South African Airways (SAA) draws flak for everything: from its service and personnel to its obviously bankrupt state. Much of that criticism is deserved but, at the same time, there are many competent, professional people working in the airline which, as international awards show, is still the best in Africa.
We report today on a secret plan to axe almost 20% of the airline’s routes, meaning about 700 local and international flights stand to be cut. Many SAA staffers, from pilots to cabin crew and office personnel, could lose their jobs – a tragedy in the present economic climate.
However, there can be no denying that strong medicine is needed if the ailing company is to be nursed back to health … and specifically to a state where it is no longer a drain on taxpayers’ money.
There has been some criticism of another tentative government plan to sell off shares in Telkom to fund a R10 billion injection for SAA, with opponents saying that a profitable parastatal or partly privatised state entity should not be used to support an unprofitable one.

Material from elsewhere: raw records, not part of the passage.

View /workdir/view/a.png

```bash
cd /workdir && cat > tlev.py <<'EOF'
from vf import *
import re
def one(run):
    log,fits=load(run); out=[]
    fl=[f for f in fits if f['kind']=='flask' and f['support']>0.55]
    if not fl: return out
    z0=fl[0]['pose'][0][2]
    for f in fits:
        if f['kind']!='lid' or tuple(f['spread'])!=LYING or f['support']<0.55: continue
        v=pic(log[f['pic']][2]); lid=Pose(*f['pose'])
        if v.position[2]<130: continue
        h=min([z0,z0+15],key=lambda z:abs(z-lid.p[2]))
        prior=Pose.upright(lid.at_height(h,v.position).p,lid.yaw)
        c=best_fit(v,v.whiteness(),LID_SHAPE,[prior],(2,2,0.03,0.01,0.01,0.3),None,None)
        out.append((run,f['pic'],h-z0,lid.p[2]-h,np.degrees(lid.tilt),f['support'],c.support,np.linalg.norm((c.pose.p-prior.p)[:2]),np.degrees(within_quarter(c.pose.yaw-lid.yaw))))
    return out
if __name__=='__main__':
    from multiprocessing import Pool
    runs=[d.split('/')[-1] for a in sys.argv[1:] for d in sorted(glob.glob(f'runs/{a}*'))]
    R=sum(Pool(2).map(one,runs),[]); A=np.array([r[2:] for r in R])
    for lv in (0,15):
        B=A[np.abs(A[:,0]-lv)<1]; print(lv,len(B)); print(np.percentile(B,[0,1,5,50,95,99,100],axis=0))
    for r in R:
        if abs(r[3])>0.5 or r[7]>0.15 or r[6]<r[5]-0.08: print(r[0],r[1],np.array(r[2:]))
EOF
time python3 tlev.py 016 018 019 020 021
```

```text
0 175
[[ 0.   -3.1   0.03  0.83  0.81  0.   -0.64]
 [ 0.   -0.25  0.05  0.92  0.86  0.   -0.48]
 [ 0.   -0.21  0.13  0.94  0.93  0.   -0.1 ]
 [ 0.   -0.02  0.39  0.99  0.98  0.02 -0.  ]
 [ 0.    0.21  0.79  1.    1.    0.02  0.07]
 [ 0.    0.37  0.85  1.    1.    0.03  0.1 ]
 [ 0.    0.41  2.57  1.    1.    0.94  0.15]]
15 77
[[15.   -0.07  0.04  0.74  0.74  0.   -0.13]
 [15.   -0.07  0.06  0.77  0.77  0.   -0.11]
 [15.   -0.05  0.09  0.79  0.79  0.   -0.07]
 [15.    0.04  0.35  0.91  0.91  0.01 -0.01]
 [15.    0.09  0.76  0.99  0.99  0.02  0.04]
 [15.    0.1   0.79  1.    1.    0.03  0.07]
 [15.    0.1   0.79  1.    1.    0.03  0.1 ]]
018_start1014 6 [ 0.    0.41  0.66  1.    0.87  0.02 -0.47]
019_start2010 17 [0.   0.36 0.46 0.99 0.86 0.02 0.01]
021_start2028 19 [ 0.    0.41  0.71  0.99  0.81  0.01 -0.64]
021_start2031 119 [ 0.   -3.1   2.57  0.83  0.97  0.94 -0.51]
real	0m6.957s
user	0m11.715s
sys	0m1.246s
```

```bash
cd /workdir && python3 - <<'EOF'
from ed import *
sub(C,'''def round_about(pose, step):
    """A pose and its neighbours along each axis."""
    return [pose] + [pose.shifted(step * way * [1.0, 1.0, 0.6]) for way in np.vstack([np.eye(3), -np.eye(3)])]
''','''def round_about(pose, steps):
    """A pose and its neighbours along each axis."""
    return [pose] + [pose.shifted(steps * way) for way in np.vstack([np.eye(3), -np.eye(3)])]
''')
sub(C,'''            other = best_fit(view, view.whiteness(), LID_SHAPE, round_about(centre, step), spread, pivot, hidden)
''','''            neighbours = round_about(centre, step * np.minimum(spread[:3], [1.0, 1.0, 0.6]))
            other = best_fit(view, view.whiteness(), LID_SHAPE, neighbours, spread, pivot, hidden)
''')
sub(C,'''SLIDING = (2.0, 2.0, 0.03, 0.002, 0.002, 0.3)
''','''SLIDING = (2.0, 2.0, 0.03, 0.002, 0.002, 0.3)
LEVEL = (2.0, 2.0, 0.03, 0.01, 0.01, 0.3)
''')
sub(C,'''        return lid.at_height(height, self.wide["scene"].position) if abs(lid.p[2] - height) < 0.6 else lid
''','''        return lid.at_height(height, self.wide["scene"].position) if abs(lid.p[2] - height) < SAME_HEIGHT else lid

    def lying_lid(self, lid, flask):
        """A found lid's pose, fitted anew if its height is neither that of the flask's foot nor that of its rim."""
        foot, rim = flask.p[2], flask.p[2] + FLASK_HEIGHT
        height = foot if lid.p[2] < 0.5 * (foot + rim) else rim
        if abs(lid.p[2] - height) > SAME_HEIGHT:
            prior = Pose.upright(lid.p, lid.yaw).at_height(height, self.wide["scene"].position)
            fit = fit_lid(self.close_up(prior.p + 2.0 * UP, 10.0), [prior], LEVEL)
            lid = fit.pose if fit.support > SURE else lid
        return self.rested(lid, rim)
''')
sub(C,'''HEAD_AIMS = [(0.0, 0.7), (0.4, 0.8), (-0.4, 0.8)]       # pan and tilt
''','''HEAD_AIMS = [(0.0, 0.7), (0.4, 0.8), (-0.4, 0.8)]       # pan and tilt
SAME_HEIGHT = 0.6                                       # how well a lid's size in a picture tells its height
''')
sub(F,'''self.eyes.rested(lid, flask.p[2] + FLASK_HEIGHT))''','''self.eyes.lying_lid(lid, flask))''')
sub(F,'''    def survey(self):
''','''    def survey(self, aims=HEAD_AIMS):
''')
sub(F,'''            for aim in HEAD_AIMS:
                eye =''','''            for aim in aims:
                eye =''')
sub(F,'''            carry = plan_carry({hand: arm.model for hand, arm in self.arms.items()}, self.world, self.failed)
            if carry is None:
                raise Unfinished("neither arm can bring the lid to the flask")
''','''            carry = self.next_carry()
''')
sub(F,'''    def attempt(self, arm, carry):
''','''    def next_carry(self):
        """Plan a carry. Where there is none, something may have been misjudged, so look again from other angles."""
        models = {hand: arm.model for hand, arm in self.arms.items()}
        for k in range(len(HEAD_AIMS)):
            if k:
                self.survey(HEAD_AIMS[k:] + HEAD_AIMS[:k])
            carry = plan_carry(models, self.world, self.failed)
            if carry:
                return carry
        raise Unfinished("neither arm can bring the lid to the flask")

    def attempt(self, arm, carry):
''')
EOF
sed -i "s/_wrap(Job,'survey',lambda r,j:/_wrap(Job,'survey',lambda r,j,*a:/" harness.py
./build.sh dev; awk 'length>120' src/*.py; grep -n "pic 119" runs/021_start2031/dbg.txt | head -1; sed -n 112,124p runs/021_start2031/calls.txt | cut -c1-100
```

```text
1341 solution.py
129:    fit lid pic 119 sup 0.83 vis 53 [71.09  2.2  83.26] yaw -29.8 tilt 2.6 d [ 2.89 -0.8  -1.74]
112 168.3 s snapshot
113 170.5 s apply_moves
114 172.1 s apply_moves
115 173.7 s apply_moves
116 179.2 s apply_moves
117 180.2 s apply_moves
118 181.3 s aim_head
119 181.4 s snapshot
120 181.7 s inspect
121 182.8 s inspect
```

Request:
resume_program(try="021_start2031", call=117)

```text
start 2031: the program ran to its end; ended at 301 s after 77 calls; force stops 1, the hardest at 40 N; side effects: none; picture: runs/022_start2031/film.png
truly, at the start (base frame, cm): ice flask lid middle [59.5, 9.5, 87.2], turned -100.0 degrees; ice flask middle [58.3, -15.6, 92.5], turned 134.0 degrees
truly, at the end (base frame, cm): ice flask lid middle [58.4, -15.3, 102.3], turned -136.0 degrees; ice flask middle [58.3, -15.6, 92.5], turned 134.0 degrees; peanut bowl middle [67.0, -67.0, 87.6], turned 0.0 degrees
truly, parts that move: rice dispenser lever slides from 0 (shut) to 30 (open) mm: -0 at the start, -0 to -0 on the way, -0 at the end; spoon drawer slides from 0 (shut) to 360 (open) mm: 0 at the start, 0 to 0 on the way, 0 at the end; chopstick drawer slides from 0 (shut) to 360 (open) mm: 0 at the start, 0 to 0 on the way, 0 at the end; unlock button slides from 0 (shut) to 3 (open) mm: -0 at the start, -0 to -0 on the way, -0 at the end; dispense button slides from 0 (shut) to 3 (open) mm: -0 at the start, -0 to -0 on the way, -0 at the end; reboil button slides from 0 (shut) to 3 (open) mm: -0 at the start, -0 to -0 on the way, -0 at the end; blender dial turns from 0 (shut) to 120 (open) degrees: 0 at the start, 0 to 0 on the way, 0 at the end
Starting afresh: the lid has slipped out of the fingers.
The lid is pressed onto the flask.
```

But as long as that R10 billion is marked as the final bailout and as long as the harsh measures are taken, we see some light at the end of the tunnel. There is overstaffing within the airline and a number of unprofitable routes were started to satisfy government – both past and present – egos.
There is also no doubt that SAA board chairperson Dudu Myeni has been a one-person financial wrecking ball: she has forced out talented and capable managers, as well as interfered in a questionable manner in aircraft fleet matters, SAA is heading for turbulence, but with a clear flight plan and steady hands at the controls, it can emerge into clear financial skies and, once again, fly high.